I may not have been alive when the 1966 “Batman” television show starring Adam West and Burt Ward was originally aired, but it is my favorite adaptation of the caped crusader. Ward was even one of my first celebrity crushes.
This declaration frequently gets me in trouble. “It’s goofy. Batman isn’t supposed to be funny,” friends will retort. This is probably true. However, when life is too serious, hokey lines mixed with colorful word bubbles of “Bam!” and “Pow” popping up during fights can be balm for the soul.
I was first introduced to the television series when TVLand re-aired the show in 2001. I was 13 and starting to dig deeper into my classic film, television and music obsession that is still running strong today.
My mom remembered watching the show as a child and dressing up as Batman and Robin with her friends. She introduced me to the show, and like most nostalgic things my parents introduced me to, I was hooked.
The parody show ran originally from 1966 through 1968. Airing twice weekly for the first two seasons, each half hour show ended with a cliff hanger of Batman and Robin in peril with the announcer alluding that the “Worst was yet to come” and to be sure to tune in the “Same Bat time, Same Bat channel.”
The lines Batman said were delivered in the most serious manner but meant to be ridiculous and humorous. Robin’s character on the show is characterized by his exclamations of “Holy,” connected to what he and Batman were discussing.
Every night “Batman” aired, I would sit watching with what I called my “Holy List.” . And I tried to write down every single “holy” uttered during the show.
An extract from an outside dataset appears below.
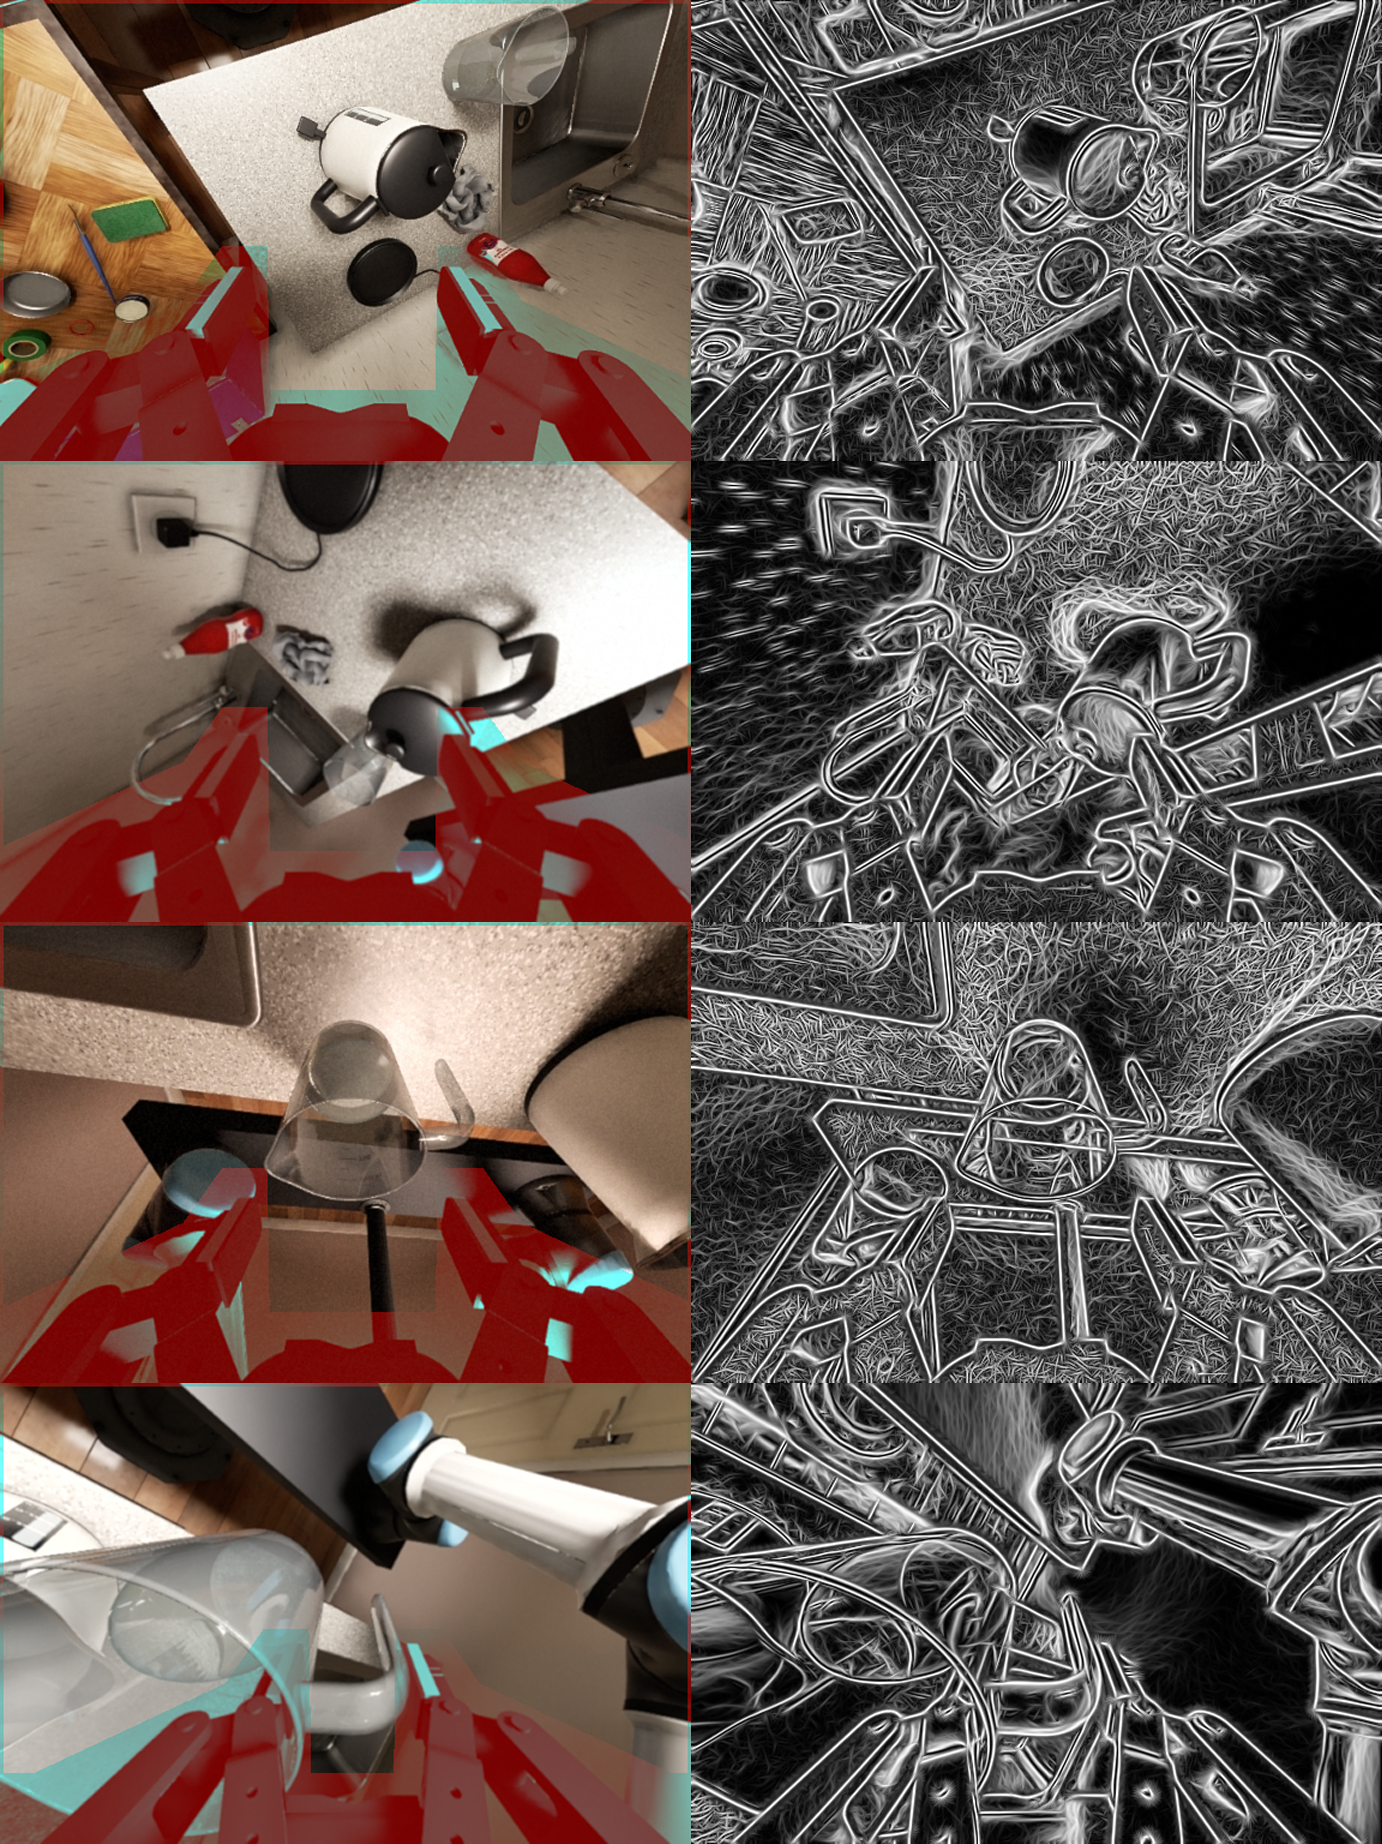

I still have my “Holy List,” and it’s sitting beside me as I write this. Creased with fold marks and with faded pencil writing, my list ended up being nine pages, some front and back. Included on the list are some of the Riddler’s puzzles scrawled in the margins.
A few of my favorite Robin “Holy” quotations:
-Holy purple cannibal
-Holy reverse priority
-Holy missing relatives
-Holy Fourth Amendment
-Holy Rip Van Winkle
-Holy diversionary tactics
-Holy uncanny photographic mental process
-Holy squirrel cage
The show was a favorite of some of Hollywood’s top celebrities including Natalie Wood, Frank Sinatra and Cary Grant. All three wanted to guest star but were never able to be fit in.
The primary villains on the show were the Riddler, played by Frank Gorshwin; the Joker, played by Cesar Romero; the Penguin, played by Burgess Meredith; and Catwoman, played by Julie Newmar, Eartha Kitt and Lee Meriwether (in the film).
The show included celebrity guest stars who would play villains on the show including Tallulah Bankhead as the Blackwidow, Van Johnson as the Minstrel, Roddy McDowell as Bookworm, or Vincent Price as Egghead. Other times, stars like Jerry Lewis would appear when they were looking out the window as Batman and Robin scaled a wall.
Two other classic Hollywood stars appear on the show as regular. Neil Hamilton plays Commissioner Gordon. Hamilton was in several 1930s films, usually playing a cad who jilted a woman. Alan Napier plays Alfred the butler. Napier was a character actor in the 1930s through the 1970s, appearing in films such as “Lassie” (1943) or “The Uninvited” (1944).
On the show, Batman also had the most impressive gadgets including shark repellent (in the 1966 Batman film) or Bat sleeping gas used to knock out bad guys and take them back to the Bat Cave. However, while fighting crime, Batman always reminded Robin that safety and responsibility had to come first- often telling him to put on his seatbelt in the BatMobile or to do his algebra homework.
For years, I waited for the series to be released on DVD. I happily watched as seasons of my other favorite classic television shows such as “My Three Sons,” “Emergency” and “Adam-12” were released, and constantly wondered, “But what about Batman?”
When the announcement came earlier in 2014 that the television series would be released by Warner Brothers this November, I was overjoyed. I guess sometimes it’s the simple, material things that keep us going. Complications with rights prevented the release of the television show.
Now owning the first season of “Batman” on DVD, I found it just as delightful as I did when I was 13. The color and picture on the DVD is vibrant and looks great. My only qualm is that it looks like rather than releasing the full second season on DVD, the seasons are being split up in two parts- similar to how Warner released “My Three Sons.”
Whether you find Adam West cheesy as Batman or not, there is no denying that the television show is a pleasant and fun way to spend a spare hour.